Mary Mallon, nacida en Irlanda, emigró a los Estados Unidos con 15 años y, al igual que la mayoría de inmigrantes irlandesas de la época, trabajó como empleada de hogar. Sin embargo, demostró manejarse bien entre los fogones y, por decirlo de alguna manera, ascendió a cocinera, el puesto mejor remunerado en el gremio de los sirvientes de una casa. Durante varios años estuvo trabajando en diferentes casas sin problema alguno, ninguna queja más allá de que algún plato se quedase soso o que hubiese hecho demasiado la carne, hasta que llegó aquel fatídico día de 1907.

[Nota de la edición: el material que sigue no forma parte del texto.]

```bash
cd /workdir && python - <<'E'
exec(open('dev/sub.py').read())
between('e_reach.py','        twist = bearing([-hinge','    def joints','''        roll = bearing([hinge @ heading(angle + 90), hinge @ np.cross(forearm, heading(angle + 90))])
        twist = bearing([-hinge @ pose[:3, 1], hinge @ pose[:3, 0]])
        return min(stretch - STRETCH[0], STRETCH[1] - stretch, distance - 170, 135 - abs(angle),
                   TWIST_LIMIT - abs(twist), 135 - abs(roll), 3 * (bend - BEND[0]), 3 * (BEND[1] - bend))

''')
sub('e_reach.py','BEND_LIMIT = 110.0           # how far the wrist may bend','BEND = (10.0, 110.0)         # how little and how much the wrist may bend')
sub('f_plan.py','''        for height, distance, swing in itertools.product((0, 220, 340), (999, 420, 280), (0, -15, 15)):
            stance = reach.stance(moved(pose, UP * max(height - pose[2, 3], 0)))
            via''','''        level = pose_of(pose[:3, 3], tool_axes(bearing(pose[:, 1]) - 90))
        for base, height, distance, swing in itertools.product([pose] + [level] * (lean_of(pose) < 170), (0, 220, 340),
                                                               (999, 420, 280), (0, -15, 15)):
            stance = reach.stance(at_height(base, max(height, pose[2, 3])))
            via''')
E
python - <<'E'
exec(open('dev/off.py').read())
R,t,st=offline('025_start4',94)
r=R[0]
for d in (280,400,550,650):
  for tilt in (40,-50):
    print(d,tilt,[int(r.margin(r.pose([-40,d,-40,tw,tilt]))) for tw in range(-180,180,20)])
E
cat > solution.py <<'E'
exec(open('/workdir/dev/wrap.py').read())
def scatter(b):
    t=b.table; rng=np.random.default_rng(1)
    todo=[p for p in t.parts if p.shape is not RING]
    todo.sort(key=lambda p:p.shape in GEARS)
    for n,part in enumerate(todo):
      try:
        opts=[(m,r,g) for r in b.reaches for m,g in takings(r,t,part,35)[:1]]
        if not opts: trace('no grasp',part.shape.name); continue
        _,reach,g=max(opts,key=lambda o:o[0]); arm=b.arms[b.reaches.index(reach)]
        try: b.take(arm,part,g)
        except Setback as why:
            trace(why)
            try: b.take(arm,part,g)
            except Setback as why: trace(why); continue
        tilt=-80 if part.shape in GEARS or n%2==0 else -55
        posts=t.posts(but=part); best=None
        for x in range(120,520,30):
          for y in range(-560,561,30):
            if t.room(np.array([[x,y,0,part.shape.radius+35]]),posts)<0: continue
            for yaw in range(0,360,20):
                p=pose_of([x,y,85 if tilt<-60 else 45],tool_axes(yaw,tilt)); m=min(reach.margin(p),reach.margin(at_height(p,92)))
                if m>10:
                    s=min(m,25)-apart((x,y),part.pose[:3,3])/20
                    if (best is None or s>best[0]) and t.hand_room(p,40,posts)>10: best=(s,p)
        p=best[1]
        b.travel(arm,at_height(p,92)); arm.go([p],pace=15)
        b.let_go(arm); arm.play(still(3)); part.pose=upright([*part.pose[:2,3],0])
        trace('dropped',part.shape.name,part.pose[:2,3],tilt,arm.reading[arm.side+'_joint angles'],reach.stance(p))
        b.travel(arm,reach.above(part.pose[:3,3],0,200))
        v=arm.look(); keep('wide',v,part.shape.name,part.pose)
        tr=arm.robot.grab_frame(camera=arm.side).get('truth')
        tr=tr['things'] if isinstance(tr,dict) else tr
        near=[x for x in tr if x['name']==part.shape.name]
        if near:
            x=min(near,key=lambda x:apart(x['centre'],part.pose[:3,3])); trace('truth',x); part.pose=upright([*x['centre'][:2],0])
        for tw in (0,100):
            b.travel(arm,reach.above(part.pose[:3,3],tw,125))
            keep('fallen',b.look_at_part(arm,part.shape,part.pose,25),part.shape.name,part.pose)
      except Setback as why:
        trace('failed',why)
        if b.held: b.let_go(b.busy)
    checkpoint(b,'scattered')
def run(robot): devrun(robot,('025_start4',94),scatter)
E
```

Un tal George Soper, investigador sanitario, se presentó en la que casa que trabajaba Mary por un brote de fiebre tifoidea que sufrieron varios miembros de una familia con la que ella había trabajado anteriormente. La señora de la casa los dejó solos en la cocina, y cuando el investigador le pidió una muestra de sangre y heces para analizarla, nuestra cocinera, indignada y furiosa, arremetió contra él tenedor en mano. Solo el hecho de ser investigada ponía en duda su trabajo y la limpieza en la cocina y, además, hacia tambalearse su medio de vida. Lógicamente, George salió pitando y se dirigió a una comisaría para explicar la situación y obtener una orden para que le diese las muestras. Cuando llegó la policía, la detuvo, y a la buena de Mary no le quedó más remedio que acceder. Y sí, dio positivo por bacterias tifoideas. El Departamento de Salud de Nueva York ordenó aislarla y dejarla en cuarenta. Desde aquel momento, a Mary le cambiaron el apellido de Mallon por el de “Tifoidea”. No entendía nada, ella nunca había padecido la fiebre tifoidea, estaba sana ¿por qué la encerraban? Tras dos años de encierro, juicios, apelaciones, recursos y demás cuestiones judiciales, fue puesta en libertad con la condición de no acercarse nunca más a una cocina, ya que en la falta de higiene a la hora de manipular los alimentos estaba la transmisión de la bacteria, bajo la amenaza de un nuevo encierro mucho más largo. Cinco años después, bajo un nombre falso y tras un nuevo brote de fiebre tifoidea en un hospital, entre los pucheros de la cocina del centro médico encontraron a Mary. Al haber roto su promesa, la detuvieron y la mandaron de vuelta a la cuarentena en 1915. Cuando se estudiaron los casos de fiebre tifoidea relacionados con ella se llegó a la conclusión de que contagió a 51 personas, de las que 3 murieron. Es fácil que estas cifras no sean un reflejo de la realidad, porque durante estos cinco años utilizó varios nombres falsos y los contagios o muertes correspondientes a este período no aparecerían contabilizados. Sea como fuere, Mary pasó encerrada el resto de sus días, ni más ni menos que 23 años.


Hoy sabemos que ser portador de una enfermedad y no desarrollarla no es tan inusual. De hecho, hasta el 6 % de las personas que han tenido fiebre tifoidea pueden propagarla tiempo después de haberse recuperado, e incluso sin haber padecido ningún síntoma. El problema es que Mary resulto ser la primera persona identificada como portadora asintomática del patógeno, y por ello tuvo que pagar un precio muy alto. Bueno, también ella le echó leña al fuego al no respetar la prohibición. A pesar de que hubo otros portadores asintomáticos conocidos poco tiempo después, como el de Tony Labella, que contagió a 122 personas y 5 murieron, ya nadie le quitó el sambenito de “Tifoidea” a la pobre Mary, Por cierto, el confinamiento de Tony solo duró dos semanas. ¿Tendría algo que ver que Mary era mujer, inmigrante irlandesa y de clase humilde? Vamos, era más fácil «vender» como supercontagiadora a Mary que a Tony, un neoyorquino de pura cepa.

Mary Mallon, una mujer cuyo legado a la historia ha sido el de su apelativo, “Tifoidea”.